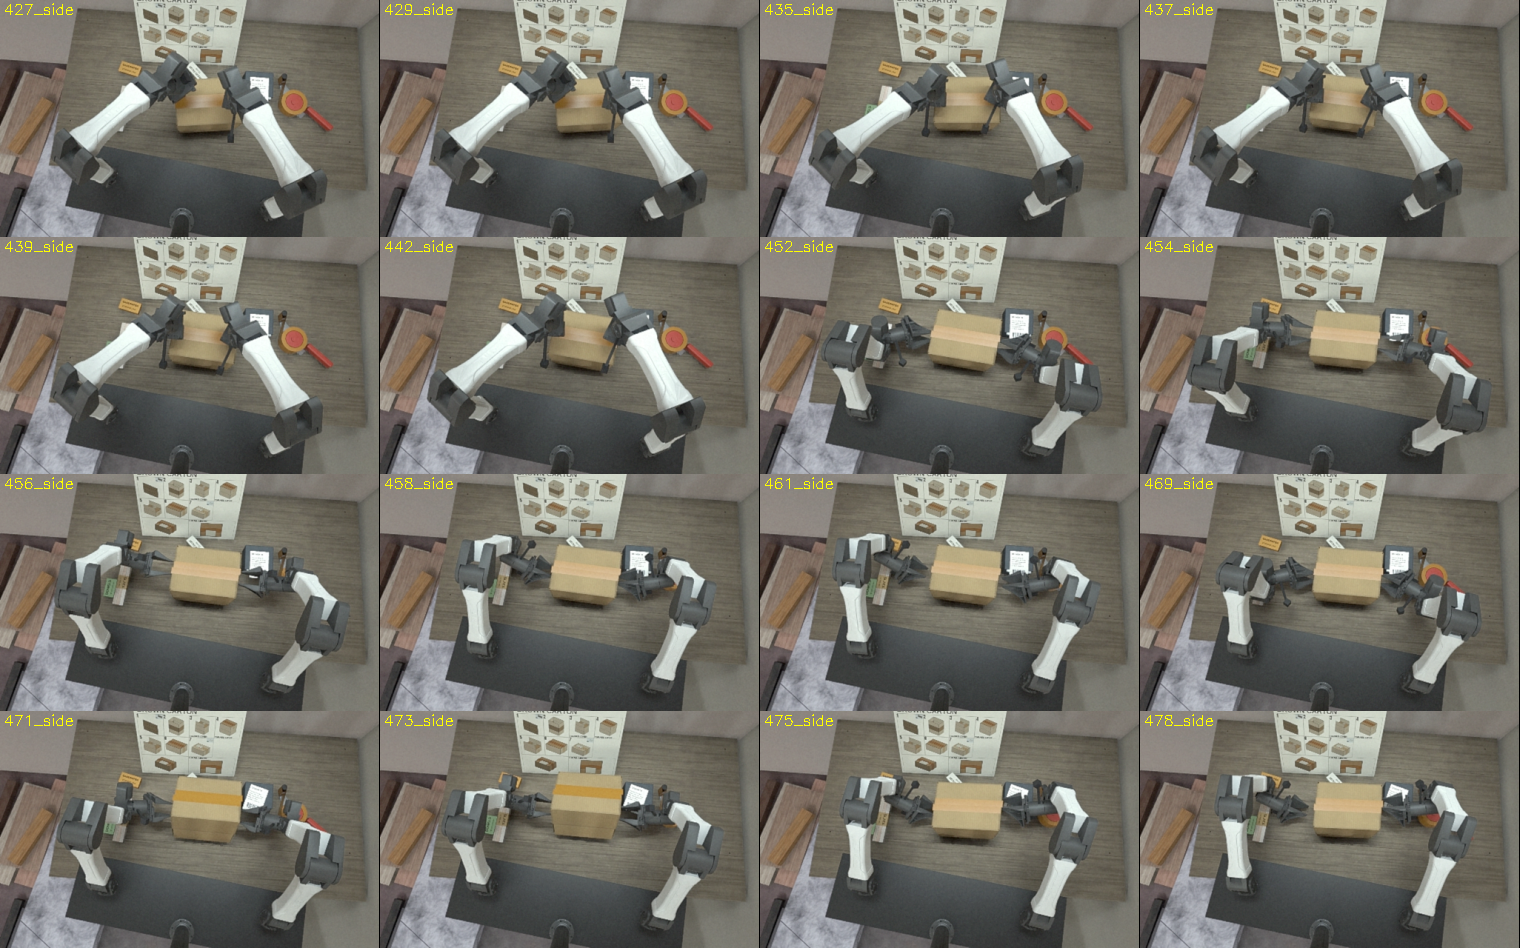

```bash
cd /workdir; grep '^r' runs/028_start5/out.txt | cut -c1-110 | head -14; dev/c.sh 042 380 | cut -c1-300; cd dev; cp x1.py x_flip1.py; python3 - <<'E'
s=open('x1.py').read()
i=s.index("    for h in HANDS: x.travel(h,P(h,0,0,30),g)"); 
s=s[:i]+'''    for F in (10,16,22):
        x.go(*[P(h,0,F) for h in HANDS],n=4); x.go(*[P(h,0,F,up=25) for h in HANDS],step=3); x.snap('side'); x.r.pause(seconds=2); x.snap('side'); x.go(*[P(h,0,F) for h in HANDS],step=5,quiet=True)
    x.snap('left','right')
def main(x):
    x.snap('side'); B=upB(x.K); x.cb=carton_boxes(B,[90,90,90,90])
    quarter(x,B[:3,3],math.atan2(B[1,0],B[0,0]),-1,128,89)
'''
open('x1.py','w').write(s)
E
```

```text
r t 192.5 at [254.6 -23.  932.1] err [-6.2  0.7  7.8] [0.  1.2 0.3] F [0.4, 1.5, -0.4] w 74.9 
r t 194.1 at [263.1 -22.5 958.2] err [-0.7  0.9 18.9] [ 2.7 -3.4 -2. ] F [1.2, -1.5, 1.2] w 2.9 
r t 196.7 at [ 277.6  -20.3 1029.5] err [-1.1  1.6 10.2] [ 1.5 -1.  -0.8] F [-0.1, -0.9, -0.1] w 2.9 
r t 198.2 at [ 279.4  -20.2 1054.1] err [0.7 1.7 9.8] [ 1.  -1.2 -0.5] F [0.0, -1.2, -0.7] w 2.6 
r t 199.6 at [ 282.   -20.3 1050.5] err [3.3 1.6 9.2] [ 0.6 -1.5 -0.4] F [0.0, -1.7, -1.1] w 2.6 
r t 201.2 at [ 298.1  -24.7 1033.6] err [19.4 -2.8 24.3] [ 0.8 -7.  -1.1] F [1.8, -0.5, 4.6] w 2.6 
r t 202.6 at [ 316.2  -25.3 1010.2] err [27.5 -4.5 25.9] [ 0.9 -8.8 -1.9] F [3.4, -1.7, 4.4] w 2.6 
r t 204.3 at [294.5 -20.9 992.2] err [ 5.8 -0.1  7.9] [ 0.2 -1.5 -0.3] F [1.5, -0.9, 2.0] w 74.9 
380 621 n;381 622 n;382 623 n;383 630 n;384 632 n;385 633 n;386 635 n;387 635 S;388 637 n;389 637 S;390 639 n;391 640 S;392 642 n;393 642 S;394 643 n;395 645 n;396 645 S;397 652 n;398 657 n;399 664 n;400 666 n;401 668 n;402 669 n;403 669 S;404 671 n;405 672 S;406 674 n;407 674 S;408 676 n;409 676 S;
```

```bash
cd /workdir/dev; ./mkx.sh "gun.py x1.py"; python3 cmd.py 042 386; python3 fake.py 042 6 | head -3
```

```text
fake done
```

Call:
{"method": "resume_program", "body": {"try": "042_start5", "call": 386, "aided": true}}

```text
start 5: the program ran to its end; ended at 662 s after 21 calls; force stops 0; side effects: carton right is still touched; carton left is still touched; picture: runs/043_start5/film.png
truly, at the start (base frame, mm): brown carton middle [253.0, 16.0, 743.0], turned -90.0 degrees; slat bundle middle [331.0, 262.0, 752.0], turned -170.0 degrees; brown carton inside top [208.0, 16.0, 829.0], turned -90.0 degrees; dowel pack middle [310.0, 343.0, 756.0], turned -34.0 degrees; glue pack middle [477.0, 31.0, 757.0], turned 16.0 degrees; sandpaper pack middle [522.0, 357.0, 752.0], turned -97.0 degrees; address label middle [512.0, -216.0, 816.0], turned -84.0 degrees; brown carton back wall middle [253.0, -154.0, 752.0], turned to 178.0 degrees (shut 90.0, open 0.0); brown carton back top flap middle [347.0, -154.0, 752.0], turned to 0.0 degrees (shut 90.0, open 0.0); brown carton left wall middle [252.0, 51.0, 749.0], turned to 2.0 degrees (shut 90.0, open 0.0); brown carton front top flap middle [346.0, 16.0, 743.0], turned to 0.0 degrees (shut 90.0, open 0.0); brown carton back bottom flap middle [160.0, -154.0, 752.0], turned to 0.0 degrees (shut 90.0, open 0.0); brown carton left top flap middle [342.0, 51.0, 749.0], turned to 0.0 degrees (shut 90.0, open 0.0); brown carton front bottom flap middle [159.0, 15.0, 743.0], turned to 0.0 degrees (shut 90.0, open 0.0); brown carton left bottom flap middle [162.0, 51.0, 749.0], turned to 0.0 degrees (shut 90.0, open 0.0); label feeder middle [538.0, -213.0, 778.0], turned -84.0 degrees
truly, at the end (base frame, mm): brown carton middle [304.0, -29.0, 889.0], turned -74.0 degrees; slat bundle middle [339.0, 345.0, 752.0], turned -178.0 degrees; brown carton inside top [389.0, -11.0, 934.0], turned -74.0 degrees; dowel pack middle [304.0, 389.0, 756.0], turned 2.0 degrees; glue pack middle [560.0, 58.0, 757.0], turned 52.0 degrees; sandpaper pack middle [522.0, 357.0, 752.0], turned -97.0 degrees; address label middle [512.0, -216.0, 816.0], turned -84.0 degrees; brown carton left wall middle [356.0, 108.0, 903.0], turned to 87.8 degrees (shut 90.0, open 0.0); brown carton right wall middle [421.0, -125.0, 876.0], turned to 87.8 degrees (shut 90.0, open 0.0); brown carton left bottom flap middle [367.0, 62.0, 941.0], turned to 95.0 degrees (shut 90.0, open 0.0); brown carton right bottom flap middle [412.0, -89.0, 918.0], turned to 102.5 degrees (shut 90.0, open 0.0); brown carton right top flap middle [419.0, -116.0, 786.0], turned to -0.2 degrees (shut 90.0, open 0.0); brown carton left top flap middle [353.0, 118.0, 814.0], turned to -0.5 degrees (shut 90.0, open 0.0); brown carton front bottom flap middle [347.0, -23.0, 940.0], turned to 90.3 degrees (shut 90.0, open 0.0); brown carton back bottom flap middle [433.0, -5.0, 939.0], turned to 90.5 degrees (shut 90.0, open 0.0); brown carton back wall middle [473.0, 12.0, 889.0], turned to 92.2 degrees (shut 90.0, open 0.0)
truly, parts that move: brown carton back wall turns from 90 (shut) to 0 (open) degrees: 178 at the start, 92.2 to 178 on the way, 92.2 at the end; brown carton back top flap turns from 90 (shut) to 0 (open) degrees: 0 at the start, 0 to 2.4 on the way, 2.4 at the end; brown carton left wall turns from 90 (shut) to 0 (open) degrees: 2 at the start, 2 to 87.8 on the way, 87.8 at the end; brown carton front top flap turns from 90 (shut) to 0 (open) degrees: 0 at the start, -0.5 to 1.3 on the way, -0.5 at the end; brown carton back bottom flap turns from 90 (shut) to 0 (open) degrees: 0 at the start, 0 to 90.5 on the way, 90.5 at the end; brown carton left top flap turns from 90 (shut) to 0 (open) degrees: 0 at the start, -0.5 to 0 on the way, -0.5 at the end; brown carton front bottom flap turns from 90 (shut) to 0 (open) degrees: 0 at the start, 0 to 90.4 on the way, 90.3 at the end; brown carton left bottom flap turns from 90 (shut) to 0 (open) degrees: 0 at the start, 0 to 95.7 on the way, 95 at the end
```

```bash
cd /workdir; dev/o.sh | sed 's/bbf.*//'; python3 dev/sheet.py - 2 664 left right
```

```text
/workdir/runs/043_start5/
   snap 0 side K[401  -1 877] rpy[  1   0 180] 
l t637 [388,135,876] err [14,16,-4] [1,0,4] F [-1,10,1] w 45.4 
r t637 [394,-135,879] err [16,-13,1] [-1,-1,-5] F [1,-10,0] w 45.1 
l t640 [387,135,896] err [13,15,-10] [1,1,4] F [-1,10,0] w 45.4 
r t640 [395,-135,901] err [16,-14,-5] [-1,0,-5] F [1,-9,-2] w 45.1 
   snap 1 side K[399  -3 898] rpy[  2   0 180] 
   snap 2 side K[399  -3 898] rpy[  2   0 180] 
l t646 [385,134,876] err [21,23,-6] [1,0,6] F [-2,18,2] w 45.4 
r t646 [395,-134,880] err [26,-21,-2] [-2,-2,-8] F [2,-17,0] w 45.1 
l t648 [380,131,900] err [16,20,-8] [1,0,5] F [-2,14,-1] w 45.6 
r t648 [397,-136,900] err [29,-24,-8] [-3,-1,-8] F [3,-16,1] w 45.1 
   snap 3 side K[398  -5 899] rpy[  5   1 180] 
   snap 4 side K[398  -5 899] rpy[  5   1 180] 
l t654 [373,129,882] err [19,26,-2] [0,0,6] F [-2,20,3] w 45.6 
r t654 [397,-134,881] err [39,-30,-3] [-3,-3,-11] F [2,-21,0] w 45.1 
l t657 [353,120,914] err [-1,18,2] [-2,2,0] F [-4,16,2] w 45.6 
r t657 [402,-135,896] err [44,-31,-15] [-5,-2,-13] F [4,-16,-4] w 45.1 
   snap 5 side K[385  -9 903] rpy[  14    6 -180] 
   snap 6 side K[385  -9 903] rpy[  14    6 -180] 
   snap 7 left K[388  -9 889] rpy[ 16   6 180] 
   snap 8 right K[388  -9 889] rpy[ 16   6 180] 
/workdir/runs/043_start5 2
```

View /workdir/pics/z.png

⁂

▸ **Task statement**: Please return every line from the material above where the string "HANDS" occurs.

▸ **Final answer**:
i=s.index("    for h in HANDS: x.travel(h,P(h,0,0,30),g)"); 
        x.go(*[P(h,0,F) for h in HANDS],n=4); x.go(*[P(h,0,F,up=25) for h in HANDS],step=3); x.snap('side'); x.r.pause(seconds=2); x.snap('side'); x.go(*[P(h,0,F) for h in HANDS],step=5,quiet=True)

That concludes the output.